A new study of an old meteorite contradicts current thinking about how rocky planets like the Earth and Mars acquire volatile elements such as hydrogen, carbon, oxygen, nitrogen and noble gases as they form. The work is published June 16 in Science.
From: University of California - Davis
June 16, 2022 -- A basic
assumption about planet formation is that planets first collect these volatiles
from the nebula around a young star, said Sandrine Péron, a postdoctoral
scholar working with Professor Sujoy Mukhopadhyay in the Department of Earth
and Planetary Sciences, University of California, Davis.
Because the planet is a
ball of molten rock at this point, these elements initially dissolve into the
magma ocean and then degass back into the atmosphere. Later on, chondritic
meteorites crashing into the young planet deliver more volatile materials.
So scientists expect
that the volatile elements in the interior of the planet should reflect the
composition of the solar nebula, or a mixture of solar and meteoritic
volatiles, while the volatiles in the atmosphere would come mostly from
meteorites.

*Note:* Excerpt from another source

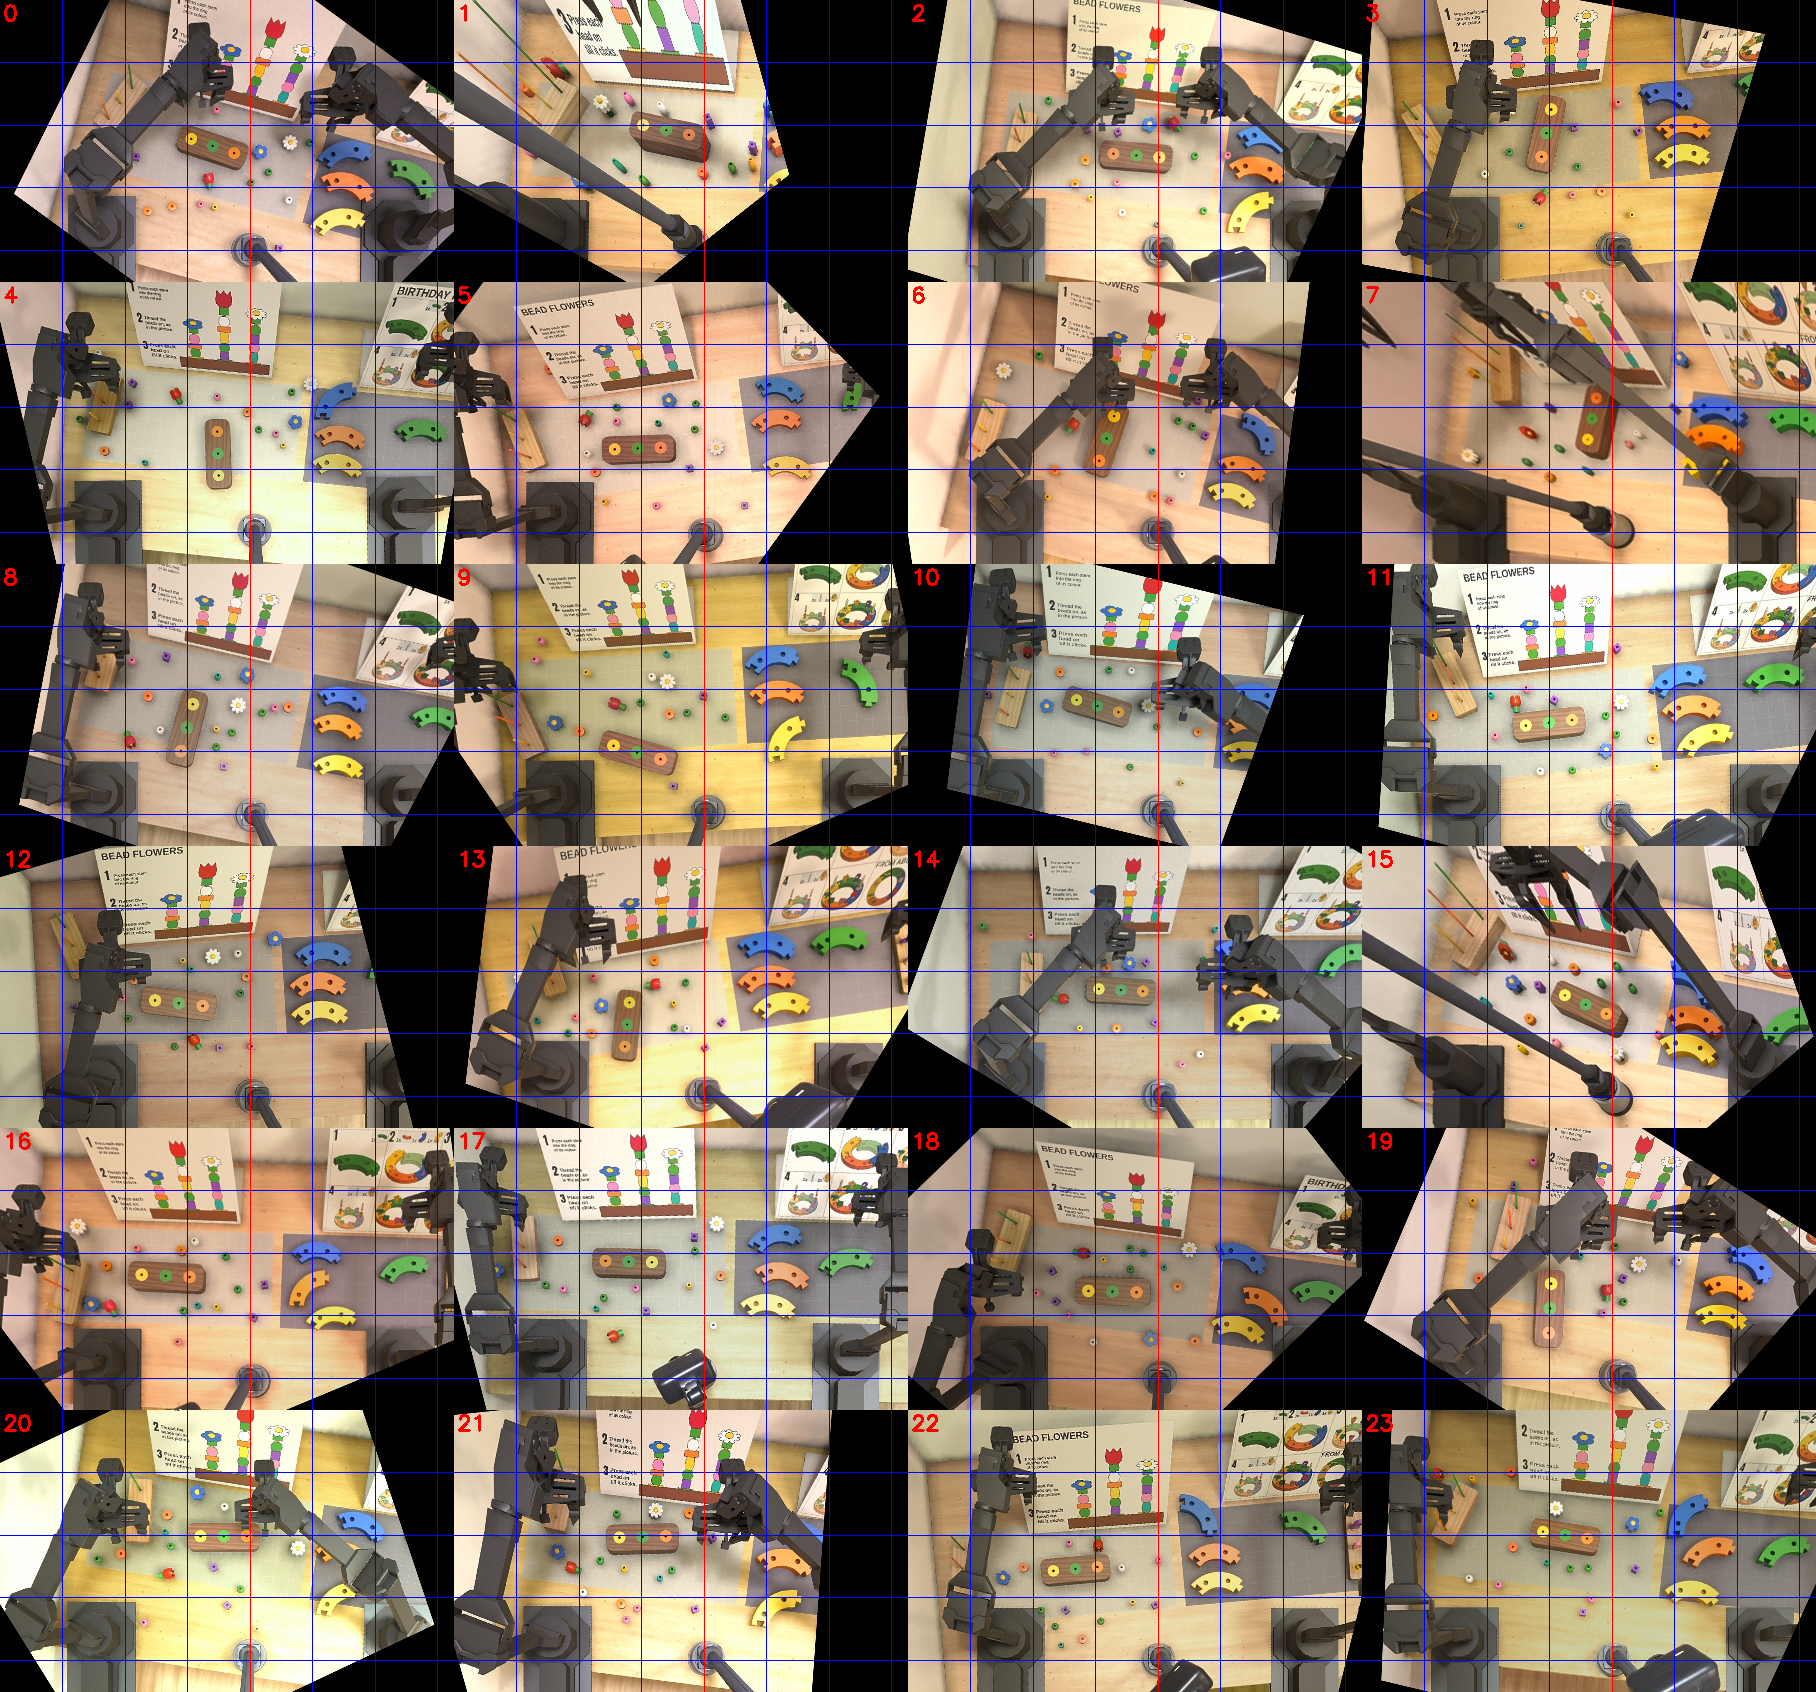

These two sources -- solar vs. chondritic -- can be distinguished
by the ratios of isotopes of noble gases, in particular krypton.
Mars is of special
interest because it formed relatively quickly -- solidifying in about 4 million
years after the birth of the Solar System, while the Earth took 50 to 100
million years to form.
"We can
reconstruct the history of volatile delivery in the first few million years of
the Solar System," Péron said.
Meteorite from Mars'
interior
Some meteorites that
fall to Earth come from Mars. Most come from surface rocks that have been
exposed to Mars' atmosphere. The Chassigny meteorite, which fell to Earth in
north-eastern France in 1815, is rare and unusual because it is thought to
represent the interior of the planet.
By making extremely
careful measurements of minute quantities of krypton isotopes in samples of the
meteorite using a new method set up at the UC Davis Noble Gas Laboratory, the
researchers could deduce the origin of elements in the rock.
"Because of their
low abundance, krypton isotopes are challenging to measure," Péron said.
Surprisingly, the
krypton isotopes in the meteorite correspond to those from chondritic
meteorites, not the solar nebula. That means that meteorites were delivering
volatile elements to the forming planet much earlier than previously thought,
and in the presence of the nebula, reversing conventional thinking.
"The Martian
interior composition for krypton is nearly purely chondritic, but the
atmosphere is solar," Péron said. "It's very distinct."
The results show that
Mars' atmosphere cannot have formed purely by outgassing from the mantle, as
that would have given it a chondritic composition. The planet must have
acquired atmosphere from the solar nebula, after the magma ocean cooled, to
prevent substantial mixing between interior chondritic gases and atmospheric
solar gases.
The new results suggest
that Mars' growth was completed before the solar nebula was dissipated by
radiation from the Sun. But the irradiation should also have blown off the
nebular atmosphere on Mars, suggesting that atmospheric krypton must have
somehow been preserved, possibly trapped underground or in polar ice caps.
"However, that
would require Mars to have been cold in the immediate aftermath of its
accretion," Mukhopadhyay said. "While our study clearly points to the
chondritic gases in the Martian interior, it also raises some interesting
questions about the origin and composition of Mars' early atmosphere."
Péron and Mukhopadhyay
hope their study will stimulate further work on the topic.
Péron is now a
postdoctoral fellow at ETH Zürich, Switzerland.